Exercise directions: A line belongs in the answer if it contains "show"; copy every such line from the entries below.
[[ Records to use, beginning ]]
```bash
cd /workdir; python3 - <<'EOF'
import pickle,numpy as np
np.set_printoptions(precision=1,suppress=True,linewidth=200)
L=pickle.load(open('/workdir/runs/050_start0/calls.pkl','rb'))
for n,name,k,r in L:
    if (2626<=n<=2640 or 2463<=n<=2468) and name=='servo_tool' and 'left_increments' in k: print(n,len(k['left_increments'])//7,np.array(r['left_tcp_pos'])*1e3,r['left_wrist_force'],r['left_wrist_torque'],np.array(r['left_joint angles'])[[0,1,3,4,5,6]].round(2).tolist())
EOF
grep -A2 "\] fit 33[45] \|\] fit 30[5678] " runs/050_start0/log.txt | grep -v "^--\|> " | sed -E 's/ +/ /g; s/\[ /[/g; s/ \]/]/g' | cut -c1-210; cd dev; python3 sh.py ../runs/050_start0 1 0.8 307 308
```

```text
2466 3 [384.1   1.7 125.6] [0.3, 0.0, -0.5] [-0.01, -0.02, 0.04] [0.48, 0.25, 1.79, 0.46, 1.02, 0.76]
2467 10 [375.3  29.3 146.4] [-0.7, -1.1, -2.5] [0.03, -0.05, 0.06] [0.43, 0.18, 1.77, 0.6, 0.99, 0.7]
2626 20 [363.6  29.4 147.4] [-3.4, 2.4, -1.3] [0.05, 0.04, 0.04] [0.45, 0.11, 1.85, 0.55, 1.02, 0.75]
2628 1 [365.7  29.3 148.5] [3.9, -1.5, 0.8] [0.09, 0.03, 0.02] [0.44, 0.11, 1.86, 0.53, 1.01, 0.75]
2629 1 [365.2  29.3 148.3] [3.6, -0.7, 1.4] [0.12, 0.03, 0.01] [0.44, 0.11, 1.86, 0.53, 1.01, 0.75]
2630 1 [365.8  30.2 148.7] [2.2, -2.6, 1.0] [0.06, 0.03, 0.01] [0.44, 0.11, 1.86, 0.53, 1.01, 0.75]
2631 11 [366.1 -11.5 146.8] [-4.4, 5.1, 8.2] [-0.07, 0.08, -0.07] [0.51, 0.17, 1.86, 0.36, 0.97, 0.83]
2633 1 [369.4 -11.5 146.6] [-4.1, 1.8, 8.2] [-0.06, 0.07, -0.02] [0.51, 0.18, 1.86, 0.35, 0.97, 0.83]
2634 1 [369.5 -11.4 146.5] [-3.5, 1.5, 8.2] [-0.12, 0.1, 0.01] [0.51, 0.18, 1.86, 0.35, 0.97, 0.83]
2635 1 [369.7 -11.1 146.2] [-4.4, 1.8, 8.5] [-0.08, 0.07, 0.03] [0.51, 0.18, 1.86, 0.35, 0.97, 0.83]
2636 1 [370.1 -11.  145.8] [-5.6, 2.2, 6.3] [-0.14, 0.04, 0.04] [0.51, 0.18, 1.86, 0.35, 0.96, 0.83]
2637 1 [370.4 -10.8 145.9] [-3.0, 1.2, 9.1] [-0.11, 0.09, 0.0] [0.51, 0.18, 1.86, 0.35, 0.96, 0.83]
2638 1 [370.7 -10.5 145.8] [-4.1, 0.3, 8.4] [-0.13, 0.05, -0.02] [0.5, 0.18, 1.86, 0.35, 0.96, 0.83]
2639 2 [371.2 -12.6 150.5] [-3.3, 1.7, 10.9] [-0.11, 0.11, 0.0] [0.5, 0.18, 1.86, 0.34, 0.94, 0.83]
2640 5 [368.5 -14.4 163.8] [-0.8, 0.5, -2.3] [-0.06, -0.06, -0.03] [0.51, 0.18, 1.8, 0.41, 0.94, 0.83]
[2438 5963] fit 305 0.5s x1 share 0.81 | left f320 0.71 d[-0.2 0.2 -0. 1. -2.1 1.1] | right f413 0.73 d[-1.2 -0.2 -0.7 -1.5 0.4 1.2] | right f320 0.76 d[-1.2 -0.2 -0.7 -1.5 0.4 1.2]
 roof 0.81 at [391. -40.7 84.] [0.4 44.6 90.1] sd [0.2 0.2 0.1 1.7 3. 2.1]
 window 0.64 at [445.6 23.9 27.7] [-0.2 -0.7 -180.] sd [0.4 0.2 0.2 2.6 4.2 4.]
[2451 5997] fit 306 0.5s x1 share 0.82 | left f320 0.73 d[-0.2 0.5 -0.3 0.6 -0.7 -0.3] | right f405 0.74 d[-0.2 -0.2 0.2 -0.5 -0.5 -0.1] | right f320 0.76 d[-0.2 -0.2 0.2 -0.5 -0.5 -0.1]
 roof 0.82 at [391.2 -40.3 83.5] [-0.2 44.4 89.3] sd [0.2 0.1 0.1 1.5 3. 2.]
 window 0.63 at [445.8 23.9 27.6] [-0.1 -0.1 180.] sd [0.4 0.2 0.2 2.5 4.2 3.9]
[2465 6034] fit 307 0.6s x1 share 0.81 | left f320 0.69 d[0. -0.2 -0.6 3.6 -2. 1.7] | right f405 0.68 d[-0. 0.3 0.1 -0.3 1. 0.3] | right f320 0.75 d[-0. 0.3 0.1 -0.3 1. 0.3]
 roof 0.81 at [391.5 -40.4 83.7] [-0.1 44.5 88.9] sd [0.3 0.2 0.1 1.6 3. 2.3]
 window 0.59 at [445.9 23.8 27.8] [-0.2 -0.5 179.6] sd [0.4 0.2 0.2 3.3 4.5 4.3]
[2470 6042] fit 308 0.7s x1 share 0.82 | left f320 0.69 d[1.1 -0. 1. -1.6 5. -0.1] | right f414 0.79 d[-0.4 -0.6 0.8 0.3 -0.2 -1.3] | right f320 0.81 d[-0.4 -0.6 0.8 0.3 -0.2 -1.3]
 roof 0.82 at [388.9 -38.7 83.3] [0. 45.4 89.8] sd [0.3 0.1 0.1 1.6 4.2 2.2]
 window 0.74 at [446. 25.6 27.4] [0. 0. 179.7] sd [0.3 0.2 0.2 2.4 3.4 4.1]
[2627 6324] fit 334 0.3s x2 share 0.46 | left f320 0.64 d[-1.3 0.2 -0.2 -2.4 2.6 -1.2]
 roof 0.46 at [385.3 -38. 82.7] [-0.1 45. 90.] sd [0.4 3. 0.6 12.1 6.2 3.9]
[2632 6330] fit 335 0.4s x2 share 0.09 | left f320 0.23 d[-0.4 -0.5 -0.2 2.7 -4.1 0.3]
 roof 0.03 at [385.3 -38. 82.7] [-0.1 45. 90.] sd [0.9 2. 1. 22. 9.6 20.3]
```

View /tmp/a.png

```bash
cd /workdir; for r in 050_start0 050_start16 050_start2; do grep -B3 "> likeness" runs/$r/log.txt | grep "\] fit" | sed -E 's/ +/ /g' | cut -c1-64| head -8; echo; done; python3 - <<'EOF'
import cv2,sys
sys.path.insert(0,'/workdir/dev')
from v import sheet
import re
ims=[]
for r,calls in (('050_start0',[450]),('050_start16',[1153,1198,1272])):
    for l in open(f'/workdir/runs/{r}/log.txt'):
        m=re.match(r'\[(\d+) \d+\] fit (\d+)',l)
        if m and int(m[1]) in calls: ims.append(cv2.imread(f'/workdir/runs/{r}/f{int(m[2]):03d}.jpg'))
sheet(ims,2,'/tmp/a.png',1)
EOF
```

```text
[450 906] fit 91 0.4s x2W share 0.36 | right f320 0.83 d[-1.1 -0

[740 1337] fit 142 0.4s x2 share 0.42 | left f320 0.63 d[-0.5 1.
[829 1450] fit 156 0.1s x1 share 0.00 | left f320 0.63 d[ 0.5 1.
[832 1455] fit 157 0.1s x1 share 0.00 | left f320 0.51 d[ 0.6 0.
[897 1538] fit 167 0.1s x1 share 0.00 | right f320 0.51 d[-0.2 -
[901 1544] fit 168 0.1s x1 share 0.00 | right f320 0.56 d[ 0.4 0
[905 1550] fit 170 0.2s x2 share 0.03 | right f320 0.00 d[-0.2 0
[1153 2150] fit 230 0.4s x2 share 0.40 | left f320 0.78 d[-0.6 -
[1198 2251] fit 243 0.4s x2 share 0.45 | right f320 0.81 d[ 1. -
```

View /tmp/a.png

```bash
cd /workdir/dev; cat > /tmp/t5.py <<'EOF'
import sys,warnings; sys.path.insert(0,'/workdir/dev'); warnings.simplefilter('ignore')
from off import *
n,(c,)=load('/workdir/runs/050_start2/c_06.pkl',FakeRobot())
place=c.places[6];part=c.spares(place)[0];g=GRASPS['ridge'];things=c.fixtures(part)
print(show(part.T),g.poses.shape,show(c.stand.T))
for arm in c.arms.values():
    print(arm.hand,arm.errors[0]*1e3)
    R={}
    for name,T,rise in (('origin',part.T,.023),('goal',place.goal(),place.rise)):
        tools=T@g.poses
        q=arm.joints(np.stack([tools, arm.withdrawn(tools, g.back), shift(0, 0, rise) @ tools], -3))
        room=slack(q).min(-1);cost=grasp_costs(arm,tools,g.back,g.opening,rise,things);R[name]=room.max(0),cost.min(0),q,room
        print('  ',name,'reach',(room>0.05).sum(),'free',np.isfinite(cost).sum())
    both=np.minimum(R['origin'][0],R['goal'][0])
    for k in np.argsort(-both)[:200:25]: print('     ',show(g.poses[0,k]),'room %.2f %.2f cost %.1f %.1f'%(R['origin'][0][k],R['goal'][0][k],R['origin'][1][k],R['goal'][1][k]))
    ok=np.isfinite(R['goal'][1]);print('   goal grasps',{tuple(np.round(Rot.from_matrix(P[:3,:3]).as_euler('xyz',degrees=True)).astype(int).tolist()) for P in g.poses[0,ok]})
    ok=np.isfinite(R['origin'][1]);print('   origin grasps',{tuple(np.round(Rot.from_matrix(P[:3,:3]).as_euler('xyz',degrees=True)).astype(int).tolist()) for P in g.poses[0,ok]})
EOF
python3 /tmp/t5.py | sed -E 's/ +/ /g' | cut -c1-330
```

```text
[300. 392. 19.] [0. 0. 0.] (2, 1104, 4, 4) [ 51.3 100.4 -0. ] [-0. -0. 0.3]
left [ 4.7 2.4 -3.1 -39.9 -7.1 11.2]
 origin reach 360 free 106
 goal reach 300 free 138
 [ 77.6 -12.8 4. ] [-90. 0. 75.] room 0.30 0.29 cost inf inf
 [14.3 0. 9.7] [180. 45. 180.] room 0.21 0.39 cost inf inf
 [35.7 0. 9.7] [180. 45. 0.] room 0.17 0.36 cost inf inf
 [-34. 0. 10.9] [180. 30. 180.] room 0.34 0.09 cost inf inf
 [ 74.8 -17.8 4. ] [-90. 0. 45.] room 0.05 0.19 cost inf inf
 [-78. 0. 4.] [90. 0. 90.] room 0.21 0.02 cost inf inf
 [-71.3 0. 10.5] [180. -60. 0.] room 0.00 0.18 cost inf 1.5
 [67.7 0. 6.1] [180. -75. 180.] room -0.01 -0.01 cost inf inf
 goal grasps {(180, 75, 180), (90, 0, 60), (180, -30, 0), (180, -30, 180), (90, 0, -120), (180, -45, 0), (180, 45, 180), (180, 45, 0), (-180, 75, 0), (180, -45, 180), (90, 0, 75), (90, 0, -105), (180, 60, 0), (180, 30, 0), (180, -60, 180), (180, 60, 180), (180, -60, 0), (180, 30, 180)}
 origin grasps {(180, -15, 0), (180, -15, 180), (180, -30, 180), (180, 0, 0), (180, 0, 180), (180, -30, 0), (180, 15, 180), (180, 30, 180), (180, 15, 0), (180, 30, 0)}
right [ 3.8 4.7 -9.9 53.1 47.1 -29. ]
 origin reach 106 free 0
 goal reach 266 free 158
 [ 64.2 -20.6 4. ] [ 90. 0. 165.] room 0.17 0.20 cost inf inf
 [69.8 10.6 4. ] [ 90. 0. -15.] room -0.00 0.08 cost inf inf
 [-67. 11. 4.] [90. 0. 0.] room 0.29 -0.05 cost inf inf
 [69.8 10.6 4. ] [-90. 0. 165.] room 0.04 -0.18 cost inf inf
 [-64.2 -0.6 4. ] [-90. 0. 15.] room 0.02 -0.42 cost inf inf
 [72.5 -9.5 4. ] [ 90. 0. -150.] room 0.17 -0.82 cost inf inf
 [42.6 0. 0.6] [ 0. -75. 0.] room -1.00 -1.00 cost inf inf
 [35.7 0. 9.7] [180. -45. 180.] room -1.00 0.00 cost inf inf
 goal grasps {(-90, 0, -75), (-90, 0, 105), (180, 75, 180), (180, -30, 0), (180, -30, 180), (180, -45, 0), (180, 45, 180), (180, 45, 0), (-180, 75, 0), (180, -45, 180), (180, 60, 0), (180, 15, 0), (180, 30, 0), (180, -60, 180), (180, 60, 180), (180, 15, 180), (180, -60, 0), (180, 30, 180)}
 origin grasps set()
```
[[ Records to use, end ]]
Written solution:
print(show(part.T),g.poses.shape,show(c.stand.T))
    for k in np.argsort(-both)[:200:25]: print('     ',show(g.poses[0,k]),'room %.2f %.2f cost %.1f %.1f'%(R['origin'][0][k],R['goal'][0][k],R['origin'][1][k],R['goal'][1][k]))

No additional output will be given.